05/30/2013

CDA sponsored bill requires minimum loss ratio for dental plans


CDA is sponsoring legislation to apply key patient protections and market reforms, including a minimum loss ratio on patient premiums, to dental plans participating in California’s new health plan marketplace, the Covered California health benefit exchange.

The Affordable Care Act (ACA) includes many consumer-focused provisions that have already gone into effect, but that only apply to medical plans. Assemblymember Dr. Richard Pan (D-Sacramento), who chairs the Assembly Health Committee, has introduced AB 18, sponsored by CDA, that if passed by the legislature and signed by the Governor, would represent the first time these federal patient protections would be applied to dental plans participating in the small group market inside and outside the new health benefit exchange created by ACA. 
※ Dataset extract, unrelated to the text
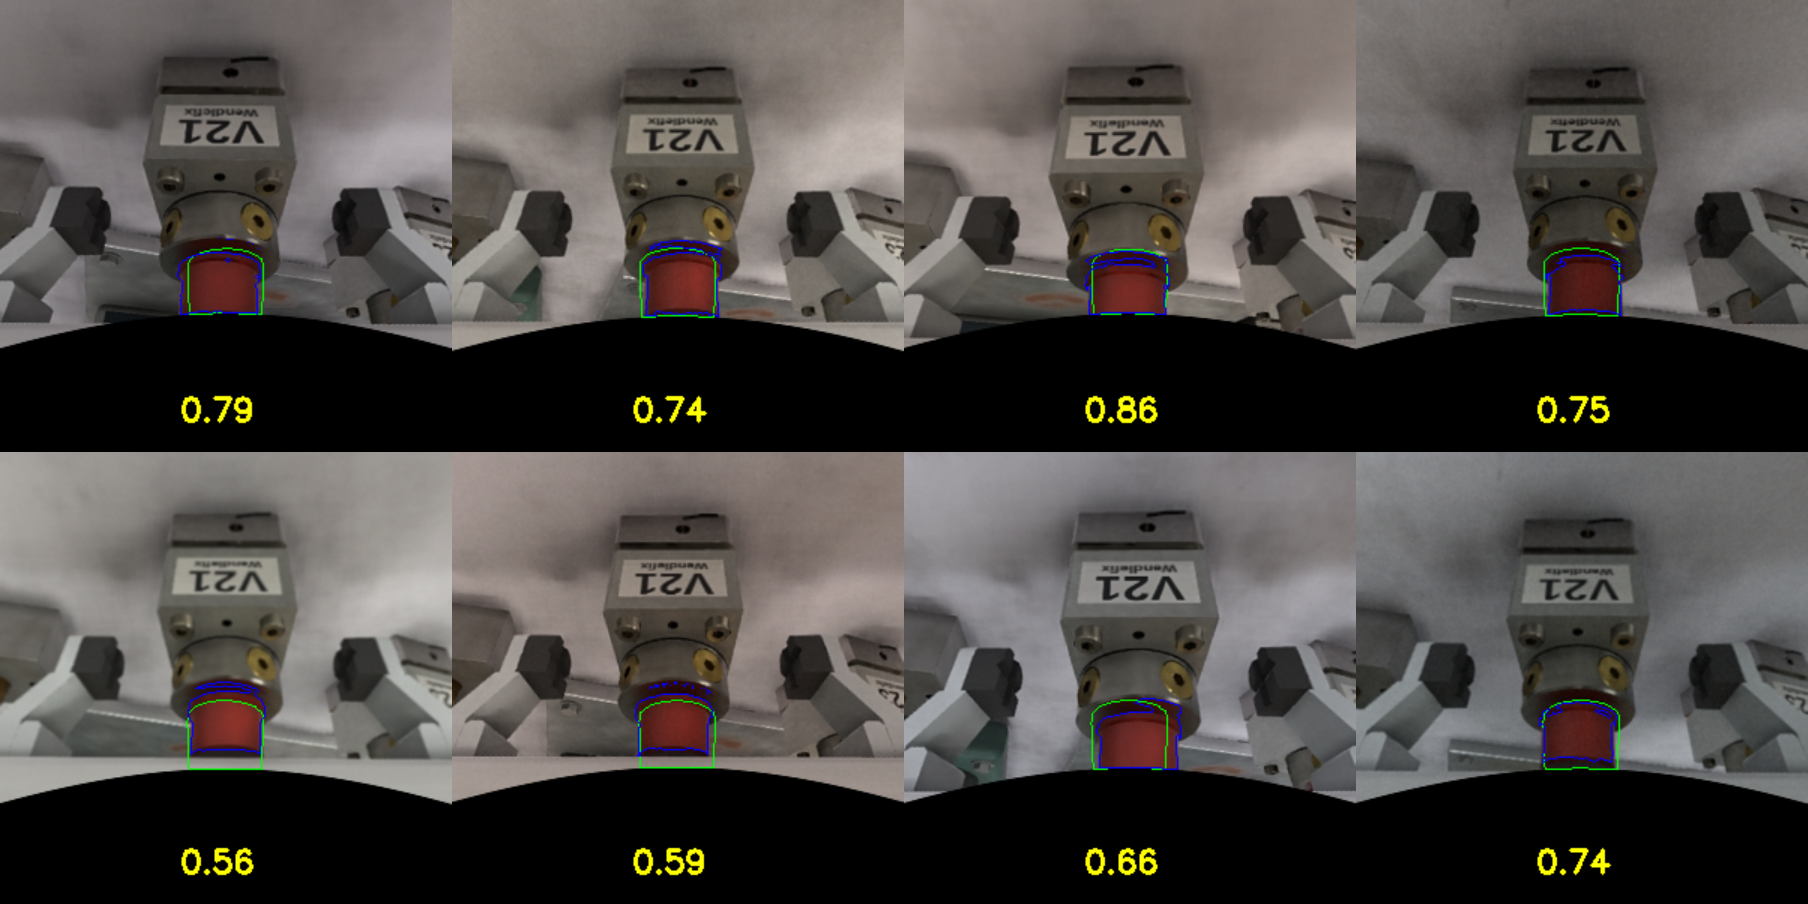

One of the most critical provisions would be establishing a Dental Loss Ratio (DLR), or a medical loss ratio to dental plans offering products in the Exchange. A DLR would require a minimum percentage of a dental plan’s gross premium collections to be spent on actual treatment and care.   In other words, the bill limits the amount of premium collections that can be applied to the plan’s administration of the benefit (less taxes and fees).  If the plan fails to do so, the plan must reimburse each policyholder. The proposed DLR percentage is still being determined in consultation with legislative committee analysts, Covered California, and the Department of Managed Health Care.

“This ground breaking piece of legislation, if it becomes law, would for the first time in California ensure that commercial dental plans are held accountable to consumers for the amount of patient dollars they collect that are put to care,” said CDA President Lindsey Robinson, DDS. “It is only fair that dental plans are held to the same administrative and consumer protections as their health plan counterparts.”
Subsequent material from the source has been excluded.